Seminar IX - Dayang Yraola
When we met Yraola during the Philippines field trip, she received us with remarkable warmth from the very first moment to the last. Perhaps for that reason, upon hearing that she was coming to Korea, we felt a natural desire to return that hospitality. Perhaps what we took away most from the Philippines wasn’t knowledge about the country or its language but the experience of that welcome and warmth.
Tambay, as Yraola suggested to us, is a time of non-production—of conversation and improvisation.
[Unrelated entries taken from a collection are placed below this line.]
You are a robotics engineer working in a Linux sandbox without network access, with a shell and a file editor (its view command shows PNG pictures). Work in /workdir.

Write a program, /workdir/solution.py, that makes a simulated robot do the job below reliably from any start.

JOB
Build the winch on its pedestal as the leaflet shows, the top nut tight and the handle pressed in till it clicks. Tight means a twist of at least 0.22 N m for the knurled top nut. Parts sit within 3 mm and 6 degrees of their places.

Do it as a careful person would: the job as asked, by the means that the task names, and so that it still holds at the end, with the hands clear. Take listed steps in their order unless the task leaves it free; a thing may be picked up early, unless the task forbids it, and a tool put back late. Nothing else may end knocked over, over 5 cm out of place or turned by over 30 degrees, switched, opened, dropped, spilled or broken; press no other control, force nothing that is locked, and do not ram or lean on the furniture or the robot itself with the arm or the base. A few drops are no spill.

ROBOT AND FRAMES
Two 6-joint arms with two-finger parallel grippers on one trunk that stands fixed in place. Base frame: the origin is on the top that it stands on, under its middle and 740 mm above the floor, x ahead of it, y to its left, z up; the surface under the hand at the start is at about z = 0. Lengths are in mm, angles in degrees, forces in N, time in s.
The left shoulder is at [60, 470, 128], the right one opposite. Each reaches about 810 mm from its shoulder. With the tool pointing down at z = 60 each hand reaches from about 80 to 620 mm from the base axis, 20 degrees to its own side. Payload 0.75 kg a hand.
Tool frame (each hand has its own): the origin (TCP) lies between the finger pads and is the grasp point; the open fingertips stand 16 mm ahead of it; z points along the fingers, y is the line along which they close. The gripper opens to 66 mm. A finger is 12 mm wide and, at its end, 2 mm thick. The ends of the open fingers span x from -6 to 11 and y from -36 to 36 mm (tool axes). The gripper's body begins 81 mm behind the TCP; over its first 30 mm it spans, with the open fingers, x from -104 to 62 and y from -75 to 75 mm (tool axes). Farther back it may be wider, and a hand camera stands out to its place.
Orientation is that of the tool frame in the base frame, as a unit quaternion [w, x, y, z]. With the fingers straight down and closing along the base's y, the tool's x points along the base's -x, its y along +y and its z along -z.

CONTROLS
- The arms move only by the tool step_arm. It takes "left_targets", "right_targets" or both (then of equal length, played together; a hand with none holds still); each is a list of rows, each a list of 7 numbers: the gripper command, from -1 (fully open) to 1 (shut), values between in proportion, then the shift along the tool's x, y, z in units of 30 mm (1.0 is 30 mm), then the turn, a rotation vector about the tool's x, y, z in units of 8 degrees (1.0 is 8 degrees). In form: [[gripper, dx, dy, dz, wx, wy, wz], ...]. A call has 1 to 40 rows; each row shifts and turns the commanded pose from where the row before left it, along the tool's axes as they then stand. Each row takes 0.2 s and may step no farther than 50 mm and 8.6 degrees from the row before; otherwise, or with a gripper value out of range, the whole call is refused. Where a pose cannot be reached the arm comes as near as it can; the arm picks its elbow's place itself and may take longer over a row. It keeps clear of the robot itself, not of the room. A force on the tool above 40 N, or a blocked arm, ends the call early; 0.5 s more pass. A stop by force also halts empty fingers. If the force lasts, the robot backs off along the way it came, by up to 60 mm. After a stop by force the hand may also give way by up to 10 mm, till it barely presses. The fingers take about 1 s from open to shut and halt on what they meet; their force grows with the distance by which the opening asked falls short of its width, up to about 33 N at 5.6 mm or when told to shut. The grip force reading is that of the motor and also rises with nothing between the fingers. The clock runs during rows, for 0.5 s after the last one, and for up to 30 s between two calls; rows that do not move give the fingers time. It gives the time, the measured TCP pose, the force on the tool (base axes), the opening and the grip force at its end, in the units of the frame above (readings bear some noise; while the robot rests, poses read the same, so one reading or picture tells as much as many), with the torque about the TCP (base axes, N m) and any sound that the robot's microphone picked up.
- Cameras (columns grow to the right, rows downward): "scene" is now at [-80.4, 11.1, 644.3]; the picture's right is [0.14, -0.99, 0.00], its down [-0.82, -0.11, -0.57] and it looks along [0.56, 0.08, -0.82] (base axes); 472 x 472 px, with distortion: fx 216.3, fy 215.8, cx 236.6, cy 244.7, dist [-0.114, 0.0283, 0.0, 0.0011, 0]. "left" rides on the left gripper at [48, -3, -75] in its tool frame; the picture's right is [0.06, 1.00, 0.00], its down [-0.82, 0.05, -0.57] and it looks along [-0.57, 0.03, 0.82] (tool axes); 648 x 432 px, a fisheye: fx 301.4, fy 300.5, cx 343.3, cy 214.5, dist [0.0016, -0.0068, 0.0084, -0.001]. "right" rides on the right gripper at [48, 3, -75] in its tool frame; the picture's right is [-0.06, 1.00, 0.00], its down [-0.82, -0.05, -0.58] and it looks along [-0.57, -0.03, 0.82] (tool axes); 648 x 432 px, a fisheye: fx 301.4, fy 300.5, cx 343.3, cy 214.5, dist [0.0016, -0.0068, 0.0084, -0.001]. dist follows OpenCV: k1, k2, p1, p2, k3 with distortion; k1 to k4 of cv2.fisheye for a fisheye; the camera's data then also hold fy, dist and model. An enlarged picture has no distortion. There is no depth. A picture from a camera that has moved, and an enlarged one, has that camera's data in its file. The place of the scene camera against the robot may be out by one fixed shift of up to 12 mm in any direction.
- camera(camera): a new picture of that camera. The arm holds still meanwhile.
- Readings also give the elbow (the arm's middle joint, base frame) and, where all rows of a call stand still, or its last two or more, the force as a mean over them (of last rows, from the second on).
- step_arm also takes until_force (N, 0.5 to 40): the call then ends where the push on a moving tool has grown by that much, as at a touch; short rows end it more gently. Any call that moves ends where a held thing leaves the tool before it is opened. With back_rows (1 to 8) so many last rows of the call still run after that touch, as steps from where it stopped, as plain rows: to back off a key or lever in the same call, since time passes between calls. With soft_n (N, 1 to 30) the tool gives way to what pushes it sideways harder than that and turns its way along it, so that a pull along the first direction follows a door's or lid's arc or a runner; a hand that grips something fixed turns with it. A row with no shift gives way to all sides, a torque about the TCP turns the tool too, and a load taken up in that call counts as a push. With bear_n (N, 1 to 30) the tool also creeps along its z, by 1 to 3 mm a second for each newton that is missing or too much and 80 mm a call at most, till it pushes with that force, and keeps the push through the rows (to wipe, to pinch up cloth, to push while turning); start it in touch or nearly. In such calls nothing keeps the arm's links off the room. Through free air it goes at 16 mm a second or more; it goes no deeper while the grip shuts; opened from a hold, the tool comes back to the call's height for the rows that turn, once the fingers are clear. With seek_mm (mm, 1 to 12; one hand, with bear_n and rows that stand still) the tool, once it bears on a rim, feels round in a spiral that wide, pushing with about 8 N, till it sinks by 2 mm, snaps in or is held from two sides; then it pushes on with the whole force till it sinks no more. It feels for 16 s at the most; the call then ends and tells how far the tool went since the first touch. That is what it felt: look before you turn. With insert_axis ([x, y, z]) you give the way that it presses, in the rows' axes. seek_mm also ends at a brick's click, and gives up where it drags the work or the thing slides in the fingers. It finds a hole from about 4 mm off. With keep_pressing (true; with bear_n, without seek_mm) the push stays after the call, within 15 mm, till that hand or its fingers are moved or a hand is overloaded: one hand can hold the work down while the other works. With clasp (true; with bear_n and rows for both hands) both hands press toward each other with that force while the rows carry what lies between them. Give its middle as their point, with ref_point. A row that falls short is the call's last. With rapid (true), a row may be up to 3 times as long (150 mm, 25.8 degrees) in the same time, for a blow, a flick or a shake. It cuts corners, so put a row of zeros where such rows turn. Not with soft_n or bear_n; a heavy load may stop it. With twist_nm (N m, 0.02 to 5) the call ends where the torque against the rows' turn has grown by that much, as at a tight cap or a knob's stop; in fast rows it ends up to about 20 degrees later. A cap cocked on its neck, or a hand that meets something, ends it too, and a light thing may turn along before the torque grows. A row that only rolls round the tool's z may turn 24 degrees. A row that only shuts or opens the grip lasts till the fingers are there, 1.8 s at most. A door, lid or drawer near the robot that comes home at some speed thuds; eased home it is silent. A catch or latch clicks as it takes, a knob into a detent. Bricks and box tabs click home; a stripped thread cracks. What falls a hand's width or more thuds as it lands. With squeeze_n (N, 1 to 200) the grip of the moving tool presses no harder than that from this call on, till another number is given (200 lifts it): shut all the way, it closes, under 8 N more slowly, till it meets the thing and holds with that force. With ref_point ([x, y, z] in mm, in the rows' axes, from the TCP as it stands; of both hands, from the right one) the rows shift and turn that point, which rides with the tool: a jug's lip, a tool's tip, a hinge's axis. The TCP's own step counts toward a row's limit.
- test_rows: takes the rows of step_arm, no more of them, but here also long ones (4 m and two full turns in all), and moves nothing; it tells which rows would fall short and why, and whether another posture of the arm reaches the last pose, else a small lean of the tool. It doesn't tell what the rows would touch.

In an era that might well be described as having a productivity addiction, non-production may sound like a luxury. The view that it requires money and leisure is not entirely unfounded. And yet, in a way, tambay isn’t so different from a coffee break with a colleague at work, or a stroll down a random street. All that chatter about what happened over the weekend, what’s going on right now, what’s on tap for next week—tambay lies in all of that.
The sounds of chatter, water for coffee coming to a boil, footsteps, wind, and laughter all carry the sounds of the future and the present. Groups formed at random begin to open up and talk. Something improbable yet not entirely undreamable is gathered into a paper bag. We are too overwhelmed to sneer at a hollow stretch of time in which nothing gets done. So perhaps the sounds of the future can afford to be a little more empty, like the time spent in a tambayan.